Отряхнула с крыльев красные перья заря, как птица в большой перелет. По котловинам, по желтым дорогам, бегущим по сторонам, как нити в ряднине, встает вечернее марево. То ли поднялась пыль от мужицких телег, побывавших в чагодуйском приказе, где всем лошадям повыжгли сегодня каленым железом круглые пятна на крупах,– оттого они и несутся что духу домой, да и мужики почитай все под сердцем с самогонным запалом,– оттого и хлещут они лошадей и вожжой, и кнутом, лишь только скорей бы до дома доехать и спать на полати залечь.

То ли поднялись с берегов Чагодуйки закутанные в белые саваны Манамаевы бабы и девки, сказанные крепко за длинные русые косы, идут они большою татарской дорогой в темень и синь, откуда выглядывает краешком ущербный месяц, как Манамаева мурмолка из парчи, с загнутым кверху тонким концом.

Идут Манамаевы девки и бабы, над ними порхают десять голубых голубиц, роняя на-земь из крыльев сизые перья зари.

Словно большие холсты с торопливым рисунком углем, раскинулись поля и поляны, по краям почернели лесные короны над ними,– как в полусне, на тонких паутинках замигали зеленые осенние звезды, будто боятся они вниз оборваться и прочертить по небу вещую золотую строку, по которой чагодуйские невесты будут гадать о возвращеньи своих женихов, а нагадают их верную гибель, смерть и безвестие в чужой стороне.

Стоит Чагодуй, как старик с сукастой палкой, возле железной дороги, по которой то и дело снуют красные червоточки вагонов, а впереди них, похожий на большого жука, пыхтит черный паровоз, обдавая пристанционные избы, уткнувшие в насыпь носы, неожиданным свистом и паром, будто хотел бы на смерть их распугать, если бы только они не были слепы и глухи.

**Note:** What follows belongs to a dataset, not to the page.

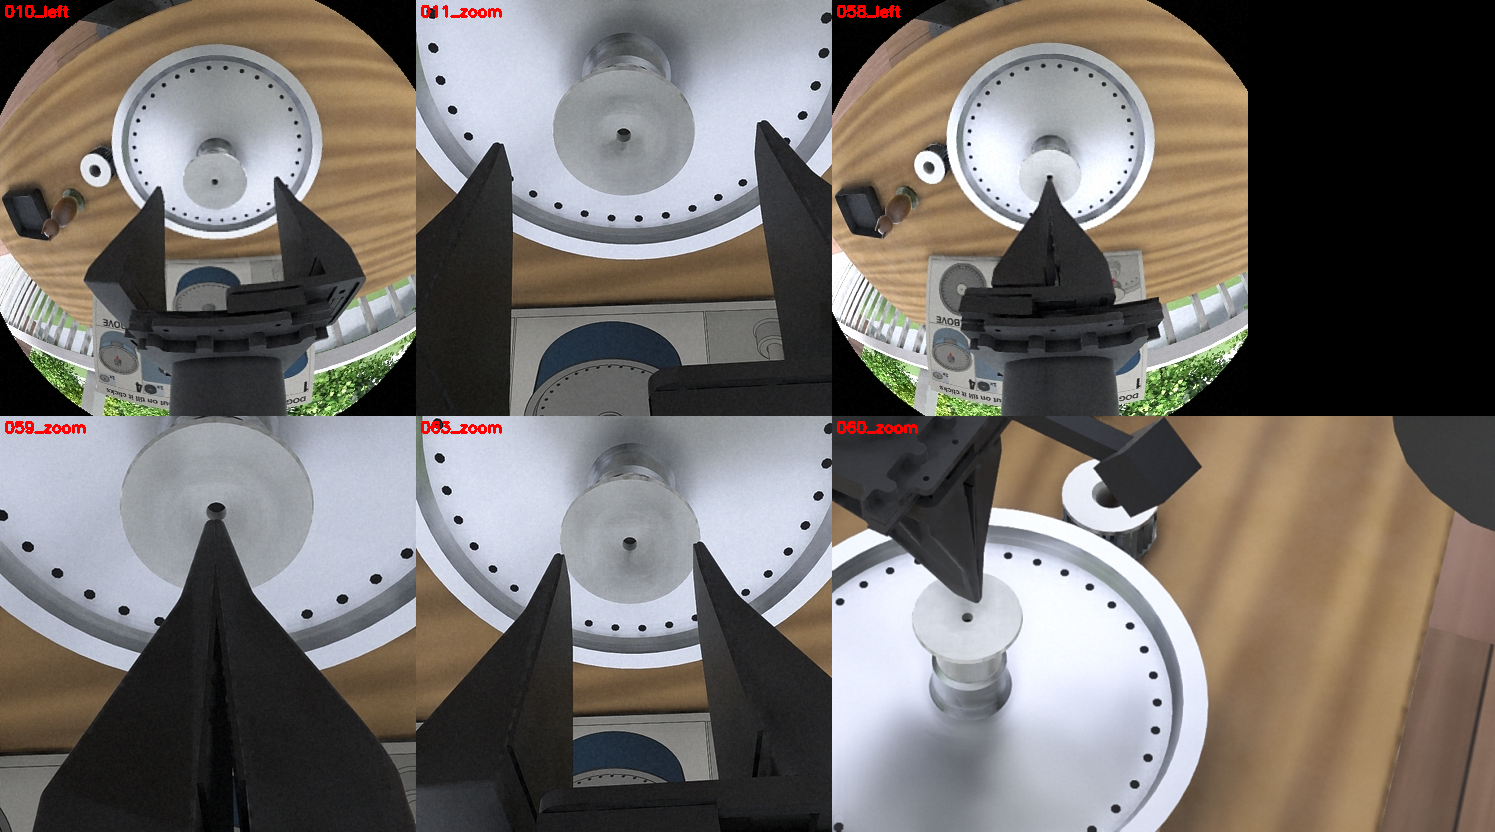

Только одна колокольня стала еще будто выше.

Горит на ней крест, распластавший по небу руки, словно хочет сброситься вниз, и под ним и над ним – синева, синий купол и синее небо, и от купольных звезд, как лучи протянулись к крестным рукам золотые цепочки.

На соборной колокольне веселый звонарь держит наготове колокольные вожжи, чтобы вовремя стронуть звонких чугунногривых коней, чтобы повеселее ударить к вечерне, когда молодой протопоп выйдет из дома против собора с вишневым садом у окон.

Держит звонарь за узды чугунных коней и, пока протопоп расчесывает у зеркала гриву, взбивая высокий зачес, смотрит звонарь кругом на поля вокруг Чагодуя: по полю катят телеги, – как тараканы в них лошаденки,– колеса стучат и гремят о дорогу, мужики с самогона горланят и свищут, все как всегда, полсотни лет одна и та же картина...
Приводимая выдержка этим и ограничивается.